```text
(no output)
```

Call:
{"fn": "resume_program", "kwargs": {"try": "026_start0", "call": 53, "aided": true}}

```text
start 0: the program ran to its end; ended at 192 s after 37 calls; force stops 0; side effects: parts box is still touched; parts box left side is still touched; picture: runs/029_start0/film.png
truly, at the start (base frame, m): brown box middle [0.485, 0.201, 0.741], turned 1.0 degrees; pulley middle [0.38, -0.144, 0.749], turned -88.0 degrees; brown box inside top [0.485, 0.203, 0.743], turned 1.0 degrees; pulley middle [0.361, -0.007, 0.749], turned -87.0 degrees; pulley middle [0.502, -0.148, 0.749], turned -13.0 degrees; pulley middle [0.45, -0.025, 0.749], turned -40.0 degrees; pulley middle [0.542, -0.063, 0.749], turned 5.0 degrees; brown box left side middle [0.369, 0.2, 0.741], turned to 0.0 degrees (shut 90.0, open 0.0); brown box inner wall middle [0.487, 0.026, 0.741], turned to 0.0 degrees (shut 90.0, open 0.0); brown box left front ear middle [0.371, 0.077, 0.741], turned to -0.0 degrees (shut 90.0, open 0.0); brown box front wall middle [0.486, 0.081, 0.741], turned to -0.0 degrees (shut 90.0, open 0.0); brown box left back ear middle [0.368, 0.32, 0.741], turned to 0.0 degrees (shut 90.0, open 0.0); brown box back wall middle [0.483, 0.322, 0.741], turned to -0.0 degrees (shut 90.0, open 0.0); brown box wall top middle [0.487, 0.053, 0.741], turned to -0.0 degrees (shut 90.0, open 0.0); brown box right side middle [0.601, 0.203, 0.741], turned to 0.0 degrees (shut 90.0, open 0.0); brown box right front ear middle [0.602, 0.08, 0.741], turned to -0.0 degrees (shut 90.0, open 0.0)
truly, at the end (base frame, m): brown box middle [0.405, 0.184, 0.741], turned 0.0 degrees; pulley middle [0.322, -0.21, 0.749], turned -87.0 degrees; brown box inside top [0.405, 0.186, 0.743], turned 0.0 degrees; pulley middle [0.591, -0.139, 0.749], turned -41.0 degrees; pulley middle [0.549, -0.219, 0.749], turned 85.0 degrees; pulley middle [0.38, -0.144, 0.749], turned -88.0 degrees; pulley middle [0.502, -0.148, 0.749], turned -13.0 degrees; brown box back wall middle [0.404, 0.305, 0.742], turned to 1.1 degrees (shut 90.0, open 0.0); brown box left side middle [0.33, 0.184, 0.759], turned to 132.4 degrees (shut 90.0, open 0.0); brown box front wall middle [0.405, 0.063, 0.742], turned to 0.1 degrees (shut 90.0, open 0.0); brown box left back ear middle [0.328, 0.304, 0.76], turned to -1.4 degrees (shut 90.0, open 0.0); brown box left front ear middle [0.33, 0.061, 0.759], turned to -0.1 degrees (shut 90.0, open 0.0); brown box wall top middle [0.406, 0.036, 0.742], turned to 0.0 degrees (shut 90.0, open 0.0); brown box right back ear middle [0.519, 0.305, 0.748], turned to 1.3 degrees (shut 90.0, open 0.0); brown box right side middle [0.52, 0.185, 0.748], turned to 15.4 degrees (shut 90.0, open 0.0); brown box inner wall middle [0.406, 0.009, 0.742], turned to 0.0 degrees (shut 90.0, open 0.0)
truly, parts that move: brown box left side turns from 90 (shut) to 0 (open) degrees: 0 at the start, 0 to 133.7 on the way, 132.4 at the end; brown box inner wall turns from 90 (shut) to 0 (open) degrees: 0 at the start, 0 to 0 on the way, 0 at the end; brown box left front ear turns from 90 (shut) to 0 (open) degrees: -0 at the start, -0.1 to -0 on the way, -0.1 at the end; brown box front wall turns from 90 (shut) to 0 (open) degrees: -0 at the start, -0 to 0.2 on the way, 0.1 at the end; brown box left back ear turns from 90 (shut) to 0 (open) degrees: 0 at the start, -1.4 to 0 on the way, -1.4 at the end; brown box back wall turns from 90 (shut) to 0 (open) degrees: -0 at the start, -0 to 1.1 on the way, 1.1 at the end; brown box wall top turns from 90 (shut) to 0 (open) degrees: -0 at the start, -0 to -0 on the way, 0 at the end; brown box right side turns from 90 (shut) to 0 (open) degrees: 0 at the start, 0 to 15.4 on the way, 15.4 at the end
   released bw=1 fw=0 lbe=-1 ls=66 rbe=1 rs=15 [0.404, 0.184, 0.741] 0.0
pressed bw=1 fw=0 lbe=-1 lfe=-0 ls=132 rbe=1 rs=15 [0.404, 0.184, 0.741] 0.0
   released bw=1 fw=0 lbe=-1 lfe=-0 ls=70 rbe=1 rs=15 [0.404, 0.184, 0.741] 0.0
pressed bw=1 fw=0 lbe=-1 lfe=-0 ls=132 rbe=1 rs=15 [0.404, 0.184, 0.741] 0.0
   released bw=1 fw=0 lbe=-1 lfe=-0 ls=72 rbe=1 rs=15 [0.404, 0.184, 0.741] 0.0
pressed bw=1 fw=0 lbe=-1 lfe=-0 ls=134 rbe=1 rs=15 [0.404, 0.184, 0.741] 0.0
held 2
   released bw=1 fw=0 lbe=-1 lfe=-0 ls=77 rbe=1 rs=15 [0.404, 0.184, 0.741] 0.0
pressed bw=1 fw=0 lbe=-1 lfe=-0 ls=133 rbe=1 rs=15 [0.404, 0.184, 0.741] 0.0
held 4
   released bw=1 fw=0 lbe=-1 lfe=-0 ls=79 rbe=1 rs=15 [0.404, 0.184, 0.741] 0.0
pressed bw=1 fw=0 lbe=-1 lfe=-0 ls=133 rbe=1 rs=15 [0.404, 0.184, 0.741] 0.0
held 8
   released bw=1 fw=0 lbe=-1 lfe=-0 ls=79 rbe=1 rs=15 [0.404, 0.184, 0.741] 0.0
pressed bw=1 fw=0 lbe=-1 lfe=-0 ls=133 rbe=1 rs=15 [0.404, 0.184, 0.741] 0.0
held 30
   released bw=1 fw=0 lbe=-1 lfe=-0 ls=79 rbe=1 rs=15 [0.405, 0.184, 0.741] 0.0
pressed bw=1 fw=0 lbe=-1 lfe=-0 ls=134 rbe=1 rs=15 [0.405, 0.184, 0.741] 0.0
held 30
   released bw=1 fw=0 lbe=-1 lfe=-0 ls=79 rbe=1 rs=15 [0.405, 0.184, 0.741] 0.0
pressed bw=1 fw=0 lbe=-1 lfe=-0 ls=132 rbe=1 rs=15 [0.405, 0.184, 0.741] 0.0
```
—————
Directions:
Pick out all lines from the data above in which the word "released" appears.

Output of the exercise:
   released bw=1 fw=0 lbe=-1 ls=66 rbe=1 rs=15 [0.404, 0.184, 0.741] 0.0
   released bw=1 fw=0 lbe=-1 lfe=-0 ls=70 rbe=1 rs=15 [0.404, 0.184, 0.741] 0.0
   released bw=1 fw=0 lbe=-1 lfe=-0 ls=72 rbe=1 rs=15 [0.404, 0.184, 0.741] 0.0
   released bw=1 fw=0 lbe=-1 lfe=-0 ls=77 rbe=1 rs=15 [0.404, 0.184, 0.741] 0.0
   released bw=1 fw=0 lbe=-1 lfe=-0 ls=79 rbe=1 rs=15 [0.404, 0.184, 0.741] 0.0
   released bw=1 fw=0 lbe=-1 lfe=-0 ls=79 rbe=1 rs=15 [0.404, 0.184, 0.741] 0.0
   released bw=1 fw=0 lbe=-1 lfe=-0 ls=79 rbe=1 rs=15 [0.405, 0.184, 0.741] 0.0
   released bw=1 fw=0 lbe=-1 lfe=-0 ls=79 rbe=1 rs=15 [0.405, 0.184, 0.741] 0.0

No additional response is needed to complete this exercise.